Comment Re:No the basic Core i& extreme will smoke it (Score 4, Informative) 158

OK, here's a benchmark. You're welcome to try running an entire large bank (for example) on one server -- your choice. OK, two servers: I'll allow you one additional for off-site disaster recovery of all development, test, and production workloads, including concurrent batch and online, for all the bank's security zones. Choose wisely, Grasshopper.

Comment Re:Memory performance? (Score 1) 158

Yes, everybody does that (out-of-order execution, pipelining, etc., etc.) And still need to keep the CPU well fed to boost performance. Enormous 4-level caches help do that. Having a continuous 5.5 GHz clock speed is also quite helpful. So is having 101+ cores that can access the same cache rather than, say, 8 such cores. And at least a couple hundred (at least) other IBM performance tricks, many of which cost money to deliver and thus probably won't find their way into save-a-nickel parts of the market any time soon. It also very, very seriously helps when you design both hardware and software together, as the late great Steve Jobs (among others) reminded us all.

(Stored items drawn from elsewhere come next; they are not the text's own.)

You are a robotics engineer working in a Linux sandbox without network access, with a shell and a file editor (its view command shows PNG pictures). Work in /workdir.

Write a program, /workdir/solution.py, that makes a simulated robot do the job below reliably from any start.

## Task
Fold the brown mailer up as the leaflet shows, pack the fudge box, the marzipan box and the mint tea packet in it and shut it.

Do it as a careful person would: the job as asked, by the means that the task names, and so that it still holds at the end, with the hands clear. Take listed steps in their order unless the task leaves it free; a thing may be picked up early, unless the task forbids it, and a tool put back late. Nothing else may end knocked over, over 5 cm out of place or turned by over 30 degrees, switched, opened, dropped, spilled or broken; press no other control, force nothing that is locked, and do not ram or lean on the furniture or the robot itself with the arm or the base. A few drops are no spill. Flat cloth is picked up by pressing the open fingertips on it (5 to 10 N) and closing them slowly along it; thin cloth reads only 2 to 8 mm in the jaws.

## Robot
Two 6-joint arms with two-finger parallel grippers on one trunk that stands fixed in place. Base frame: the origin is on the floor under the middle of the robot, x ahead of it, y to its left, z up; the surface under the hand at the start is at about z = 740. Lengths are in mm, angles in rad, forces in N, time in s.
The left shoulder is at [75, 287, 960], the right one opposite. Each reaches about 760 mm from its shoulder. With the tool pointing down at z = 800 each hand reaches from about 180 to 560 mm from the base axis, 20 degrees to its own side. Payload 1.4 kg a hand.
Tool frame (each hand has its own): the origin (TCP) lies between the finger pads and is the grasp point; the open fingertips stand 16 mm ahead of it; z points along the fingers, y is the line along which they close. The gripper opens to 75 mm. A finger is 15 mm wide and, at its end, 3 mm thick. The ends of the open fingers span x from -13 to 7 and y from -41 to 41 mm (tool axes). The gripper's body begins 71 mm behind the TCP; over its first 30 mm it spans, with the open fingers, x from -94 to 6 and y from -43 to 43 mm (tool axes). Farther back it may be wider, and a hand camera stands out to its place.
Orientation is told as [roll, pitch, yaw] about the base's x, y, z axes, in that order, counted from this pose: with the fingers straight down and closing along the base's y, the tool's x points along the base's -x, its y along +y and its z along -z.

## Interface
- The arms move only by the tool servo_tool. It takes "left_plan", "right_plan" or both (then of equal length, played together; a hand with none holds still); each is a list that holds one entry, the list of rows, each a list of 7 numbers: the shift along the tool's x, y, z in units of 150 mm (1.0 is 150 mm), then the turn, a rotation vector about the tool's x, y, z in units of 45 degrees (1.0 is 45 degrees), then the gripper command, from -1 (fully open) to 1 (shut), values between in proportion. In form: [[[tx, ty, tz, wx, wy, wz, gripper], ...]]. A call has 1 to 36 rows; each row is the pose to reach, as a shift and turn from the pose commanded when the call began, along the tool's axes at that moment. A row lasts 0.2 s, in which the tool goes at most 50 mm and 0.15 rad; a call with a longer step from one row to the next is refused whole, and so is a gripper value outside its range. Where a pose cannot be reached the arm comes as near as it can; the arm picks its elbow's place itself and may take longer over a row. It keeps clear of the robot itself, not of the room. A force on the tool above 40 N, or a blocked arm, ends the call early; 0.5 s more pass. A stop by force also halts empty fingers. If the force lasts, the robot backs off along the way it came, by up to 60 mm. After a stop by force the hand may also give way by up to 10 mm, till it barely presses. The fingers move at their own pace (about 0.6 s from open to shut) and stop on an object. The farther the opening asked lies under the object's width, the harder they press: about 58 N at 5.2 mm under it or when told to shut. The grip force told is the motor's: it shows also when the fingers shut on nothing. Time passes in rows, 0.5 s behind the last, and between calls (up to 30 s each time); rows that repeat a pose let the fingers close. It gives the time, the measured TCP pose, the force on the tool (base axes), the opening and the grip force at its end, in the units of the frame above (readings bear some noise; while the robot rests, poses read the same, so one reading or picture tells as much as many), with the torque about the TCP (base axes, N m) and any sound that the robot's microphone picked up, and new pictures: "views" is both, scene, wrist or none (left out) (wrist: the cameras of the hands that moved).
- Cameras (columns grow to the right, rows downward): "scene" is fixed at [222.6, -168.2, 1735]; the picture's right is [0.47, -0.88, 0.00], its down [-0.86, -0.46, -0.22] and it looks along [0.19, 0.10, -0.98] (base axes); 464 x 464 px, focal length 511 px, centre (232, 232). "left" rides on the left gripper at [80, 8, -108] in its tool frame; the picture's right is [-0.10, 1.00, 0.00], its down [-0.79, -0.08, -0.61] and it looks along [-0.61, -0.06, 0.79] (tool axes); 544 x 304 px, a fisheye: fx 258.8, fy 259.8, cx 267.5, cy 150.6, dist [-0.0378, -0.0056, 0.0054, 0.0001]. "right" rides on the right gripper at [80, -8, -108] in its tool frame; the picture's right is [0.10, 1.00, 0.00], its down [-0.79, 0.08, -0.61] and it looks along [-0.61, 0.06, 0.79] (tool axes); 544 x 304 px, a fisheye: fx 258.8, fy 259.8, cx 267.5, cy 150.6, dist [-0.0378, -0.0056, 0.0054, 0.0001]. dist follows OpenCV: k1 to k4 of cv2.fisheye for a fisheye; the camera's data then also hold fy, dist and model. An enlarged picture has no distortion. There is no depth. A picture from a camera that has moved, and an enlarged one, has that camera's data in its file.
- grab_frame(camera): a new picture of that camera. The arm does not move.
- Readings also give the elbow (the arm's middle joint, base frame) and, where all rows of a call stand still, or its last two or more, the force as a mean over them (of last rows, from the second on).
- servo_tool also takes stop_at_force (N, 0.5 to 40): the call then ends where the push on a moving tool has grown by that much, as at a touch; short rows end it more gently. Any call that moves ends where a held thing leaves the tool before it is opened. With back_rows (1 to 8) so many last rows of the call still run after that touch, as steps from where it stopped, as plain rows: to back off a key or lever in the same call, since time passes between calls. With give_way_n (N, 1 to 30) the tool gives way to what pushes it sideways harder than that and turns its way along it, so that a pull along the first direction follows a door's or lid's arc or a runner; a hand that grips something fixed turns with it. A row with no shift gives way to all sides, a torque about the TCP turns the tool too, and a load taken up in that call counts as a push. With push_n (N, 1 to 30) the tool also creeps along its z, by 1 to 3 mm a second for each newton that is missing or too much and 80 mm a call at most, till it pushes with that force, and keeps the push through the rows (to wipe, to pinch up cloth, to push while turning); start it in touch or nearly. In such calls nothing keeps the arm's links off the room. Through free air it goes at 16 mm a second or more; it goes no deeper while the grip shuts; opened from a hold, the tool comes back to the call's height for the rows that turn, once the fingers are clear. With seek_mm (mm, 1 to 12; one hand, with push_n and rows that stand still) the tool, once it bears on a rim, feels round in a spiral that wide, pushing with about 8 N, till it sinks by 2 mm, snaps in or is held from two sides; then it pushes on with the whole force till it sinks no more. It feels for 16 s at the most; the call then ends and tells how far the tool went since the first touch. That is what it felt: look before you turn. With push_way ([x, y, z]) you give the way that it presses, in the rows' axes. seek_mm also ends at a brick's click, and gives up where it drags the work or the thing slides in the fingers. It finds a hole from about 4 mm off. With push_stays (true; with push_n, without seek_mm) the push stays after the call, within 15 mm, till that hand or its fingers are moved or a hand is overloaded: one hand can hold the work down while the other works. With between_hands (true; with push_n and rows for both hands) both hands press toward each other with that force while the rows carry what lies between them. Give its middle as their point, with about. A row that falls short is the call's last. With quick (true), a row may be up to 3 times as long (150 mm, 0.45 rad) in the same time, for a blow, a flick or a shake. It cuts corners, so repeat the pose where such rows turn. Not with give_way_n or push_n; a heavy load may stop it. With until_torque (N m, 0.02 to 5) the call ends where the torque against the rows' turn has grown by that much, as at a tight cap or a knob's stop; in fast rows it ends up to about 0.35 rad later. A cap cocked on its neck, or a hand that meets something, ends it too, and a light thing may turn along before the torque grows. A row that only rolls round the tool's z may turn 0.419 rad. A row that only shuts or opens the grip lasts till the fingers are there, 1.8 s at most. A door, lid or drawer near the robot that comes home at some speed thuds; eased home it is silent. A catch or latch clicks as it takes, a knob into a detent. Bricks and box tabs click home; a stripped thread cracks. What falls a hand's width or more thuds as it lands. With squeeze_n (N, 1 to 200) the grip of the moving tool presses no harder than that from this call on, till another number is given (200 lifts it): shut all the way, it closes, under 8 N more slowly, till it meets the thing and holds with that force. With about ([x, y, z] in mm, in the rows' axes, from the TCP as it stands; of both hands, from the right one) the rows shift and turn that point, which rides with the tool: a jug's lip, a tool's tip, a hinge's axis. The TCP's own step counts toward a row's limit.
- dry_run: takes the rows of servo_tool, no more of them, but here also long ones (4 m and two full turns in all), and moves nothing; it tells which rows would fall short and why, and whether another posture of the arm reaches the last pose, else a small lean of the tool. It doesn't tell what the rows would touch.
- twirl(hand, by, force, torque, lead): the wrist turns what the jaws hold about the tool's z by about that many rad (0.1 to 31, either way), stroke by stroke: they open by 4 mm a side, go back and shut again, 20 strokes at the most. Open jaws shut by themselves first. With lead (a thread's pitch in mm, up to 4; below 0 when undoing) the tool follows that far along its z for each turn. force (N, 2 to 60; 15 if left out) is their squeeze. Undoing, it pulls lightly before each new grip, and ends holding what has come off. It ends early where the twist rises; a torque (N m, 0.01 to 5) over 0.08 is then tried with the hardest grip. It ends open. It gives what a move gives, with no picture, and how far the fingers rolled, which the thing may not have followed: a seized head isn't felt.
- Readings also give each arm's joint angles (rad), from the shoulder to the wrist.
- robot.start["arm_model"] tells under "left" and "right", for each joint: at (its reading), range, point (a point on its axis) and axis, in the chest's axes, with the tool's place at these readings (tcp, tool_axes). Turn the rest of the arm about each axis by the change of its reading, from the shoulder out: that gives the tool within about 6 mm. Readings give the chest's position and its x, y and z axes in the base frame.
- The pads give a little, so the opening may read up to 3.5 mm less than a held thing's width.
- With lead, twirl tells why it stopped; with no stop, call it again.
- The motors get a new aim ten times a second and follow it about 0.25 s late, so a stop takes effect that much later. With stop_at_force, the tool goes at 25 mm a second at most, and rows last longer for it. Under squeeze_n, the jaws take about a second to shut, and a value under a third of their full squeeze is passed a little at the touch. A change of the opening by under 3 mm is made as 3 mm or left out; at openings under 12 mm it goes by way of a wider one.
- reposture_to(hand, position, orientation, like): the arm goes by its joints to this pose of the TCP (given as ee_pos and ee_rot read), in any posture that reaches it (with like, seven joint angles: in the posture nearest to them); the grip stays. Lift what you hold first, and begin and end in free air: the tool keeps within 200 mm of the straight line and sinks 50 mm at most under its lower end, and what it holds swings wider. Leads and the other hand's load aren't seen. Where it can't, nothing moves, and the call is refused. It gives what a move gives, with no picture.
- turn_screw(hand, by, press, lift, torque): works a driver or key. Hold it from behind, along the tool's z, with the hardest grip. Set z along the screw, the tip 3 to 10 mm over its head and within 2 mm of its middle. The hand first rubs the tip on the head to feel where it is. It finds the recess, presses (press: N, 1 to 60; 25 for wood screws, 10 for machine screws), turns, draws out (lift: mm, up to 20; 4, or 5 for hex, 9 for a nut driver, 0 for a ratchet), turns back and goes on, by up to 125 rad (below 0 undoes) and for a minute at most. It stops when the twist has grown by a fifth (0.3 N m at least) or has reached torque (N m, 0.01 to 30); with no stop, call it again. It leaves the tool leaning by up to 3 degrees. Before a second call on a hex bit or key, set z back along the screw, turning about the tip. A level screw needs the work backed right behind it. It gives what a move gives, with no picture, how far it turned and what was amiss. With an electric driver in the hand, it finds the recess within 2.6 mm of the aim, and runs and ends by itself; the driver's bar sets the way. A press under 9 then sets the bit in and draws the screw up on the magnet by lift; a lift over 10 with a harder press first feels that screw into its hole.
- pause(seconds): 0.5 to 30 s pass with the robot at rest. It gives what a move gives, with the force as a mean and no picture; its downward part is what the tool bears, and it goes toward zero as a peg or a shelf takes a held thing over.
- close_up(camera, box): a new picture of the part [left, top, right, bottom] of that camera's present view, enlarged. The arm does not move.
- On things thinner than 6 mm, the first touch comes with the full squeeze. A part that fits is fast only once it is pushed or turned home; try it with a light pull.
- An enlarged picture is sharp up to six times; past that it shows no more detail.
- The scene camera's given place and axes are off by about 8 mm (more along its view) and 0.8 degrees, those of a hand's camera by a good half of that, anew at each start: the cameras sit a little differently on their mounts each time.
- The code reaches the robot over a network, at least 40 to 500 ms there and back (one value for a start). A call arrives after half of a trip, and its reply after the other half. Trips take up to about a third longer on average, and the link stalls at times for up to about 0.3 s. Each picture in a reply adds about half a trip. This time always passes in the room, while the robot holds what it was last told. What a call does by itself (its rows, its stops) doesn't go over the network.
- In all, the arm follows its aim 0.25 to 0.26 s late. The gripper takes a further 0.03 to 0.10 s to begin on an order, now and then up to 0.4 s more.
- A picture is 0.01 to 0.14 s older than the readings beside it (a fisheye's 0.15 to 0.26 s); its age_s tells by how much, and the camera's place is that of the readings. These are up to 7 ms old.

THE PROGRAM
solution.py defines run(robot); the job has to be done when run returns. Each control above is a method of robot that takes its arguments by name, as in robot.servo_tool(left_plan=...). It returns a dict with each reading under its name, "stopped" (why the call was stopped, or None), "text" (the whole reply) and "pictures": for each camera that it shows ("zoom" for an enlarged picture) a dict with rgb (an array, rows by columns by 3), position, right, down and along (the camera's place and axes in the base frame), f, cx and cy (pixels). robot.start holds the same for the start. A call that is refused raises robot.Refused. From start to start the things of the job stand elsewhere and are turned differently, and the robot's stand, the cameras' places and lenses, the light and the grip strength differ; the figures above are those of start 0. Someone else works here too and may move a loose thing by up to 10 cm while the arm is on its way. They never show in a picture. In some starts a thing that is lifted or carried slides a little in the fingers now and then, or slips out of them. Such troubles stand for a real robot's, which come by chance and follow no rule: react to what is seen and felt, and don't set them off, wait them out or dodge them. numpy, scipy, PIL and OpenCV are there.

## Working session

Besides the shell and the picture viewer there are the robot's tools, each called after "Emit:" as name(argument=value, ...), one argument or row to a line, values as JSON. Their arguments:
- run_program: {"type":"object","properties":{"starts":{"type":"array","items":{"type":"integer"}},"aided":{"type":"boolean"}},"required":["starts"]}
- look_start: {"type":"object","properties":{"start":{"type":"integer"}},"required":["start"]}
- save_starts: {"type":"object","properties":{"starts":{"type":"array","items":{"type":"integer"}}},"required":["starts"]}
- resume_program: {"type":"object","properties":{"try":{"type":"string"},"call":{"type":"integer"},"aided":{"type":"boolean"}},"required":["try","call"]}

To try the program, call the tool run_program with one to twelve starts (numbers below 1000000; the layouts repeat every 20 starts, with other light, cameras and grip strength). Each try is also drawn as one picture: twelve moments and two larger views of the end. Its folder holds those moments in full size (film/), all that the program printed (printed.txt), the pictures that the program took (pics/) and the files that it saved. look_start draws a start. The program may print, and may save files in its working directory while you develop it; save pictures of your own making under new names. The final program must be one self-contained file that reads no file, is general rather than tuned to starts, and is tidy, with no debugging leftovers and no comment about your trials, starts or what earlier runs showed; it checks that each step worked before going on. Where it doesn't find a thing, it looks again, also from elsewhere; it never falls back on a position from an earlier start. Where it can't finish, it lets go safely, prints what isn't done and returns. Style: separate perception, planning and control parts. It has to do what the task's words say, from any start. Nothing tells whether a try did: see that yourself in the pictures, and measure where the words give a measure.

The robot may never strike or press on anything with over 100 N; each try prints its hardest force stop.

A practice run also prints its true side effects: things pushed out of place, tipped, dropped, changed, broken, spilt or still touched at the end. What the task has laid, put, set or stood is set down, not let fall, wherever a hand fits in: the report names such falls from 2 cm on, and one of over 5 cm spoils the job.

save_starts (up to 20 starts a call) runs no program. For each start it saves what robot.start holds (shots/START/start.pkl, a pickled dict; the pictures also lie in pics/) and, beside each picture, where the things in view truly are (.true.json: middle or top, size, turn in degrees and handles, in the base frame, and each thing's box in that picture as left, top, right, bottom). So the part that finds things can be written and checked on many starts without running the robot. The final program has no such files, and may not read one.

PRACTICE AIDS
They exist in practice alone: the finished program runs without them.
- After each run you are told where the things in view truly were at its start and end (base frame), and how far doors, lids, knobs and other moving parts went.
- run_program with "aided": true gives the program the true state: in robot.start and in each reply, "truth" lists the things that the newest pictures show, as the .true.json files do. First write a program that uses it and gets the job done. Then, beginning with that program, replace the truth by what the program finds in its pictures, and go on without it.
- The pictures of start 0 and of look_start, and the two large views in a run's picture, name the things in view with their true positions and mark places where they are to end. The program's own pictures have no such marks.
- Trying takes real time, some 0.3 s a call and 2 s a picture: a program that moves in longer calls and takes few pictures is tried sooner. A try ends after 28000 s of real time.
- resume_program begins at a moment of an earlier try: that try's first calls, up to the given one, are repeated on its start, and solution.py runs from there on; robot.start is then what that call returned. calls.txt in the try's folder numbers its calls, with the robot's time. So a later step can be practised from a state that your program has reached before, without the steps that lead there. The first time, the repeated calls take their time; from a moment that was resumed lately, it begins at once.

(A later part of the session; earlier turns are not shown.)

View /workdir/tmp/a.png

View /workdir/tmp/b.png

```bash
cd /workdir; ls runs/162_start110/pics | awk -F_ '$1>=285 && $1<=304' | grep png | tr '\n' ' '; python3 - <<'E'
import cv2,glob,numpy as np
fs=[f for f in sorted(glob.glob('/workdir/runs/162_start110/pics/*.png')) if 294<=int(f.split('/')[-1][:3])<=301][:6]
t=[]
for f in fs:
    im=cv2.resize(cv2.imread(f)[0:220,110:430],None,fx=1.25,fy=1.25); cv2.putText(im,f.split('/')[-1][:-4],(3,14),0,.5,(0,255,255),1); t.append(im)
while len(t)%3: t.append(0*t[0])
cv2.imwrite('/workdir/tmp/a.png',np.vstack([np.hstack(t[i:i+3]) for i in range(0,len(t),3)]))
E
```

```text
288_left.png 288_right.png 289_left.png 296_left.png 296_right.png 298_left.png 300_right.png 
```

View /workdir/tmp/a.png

Comment Re:Except.... (Score 3, Interesting) 158

No, that's not a correct supposition -- quite the opposite, actually. All processors, including Intel X86, use microcode (or what IBM calls millicode) to a degree. IBM knows it well. After all, they invented microcode/millicode in the System/360 in 1965. But IBM uses microcode comparatively less nowadays than other processor architectures. The vast majority of zEC12 instructions are implemented entirely in hardware, including IEEE-754-2008 decimal floating point as an example. There's some really, really interesting new stuff in the instruction set, like the first transactional memory ("transaction execution facility") instructions in a commercial server, and some "feedback" instructions that can tell Java applications/the JVM how to dynamically tune itself in a live running environment. Very cutting edge -- so cutting edge I've got to crack open some engineering manuals to try to figure out what they've done, although they probably need to write those manuals.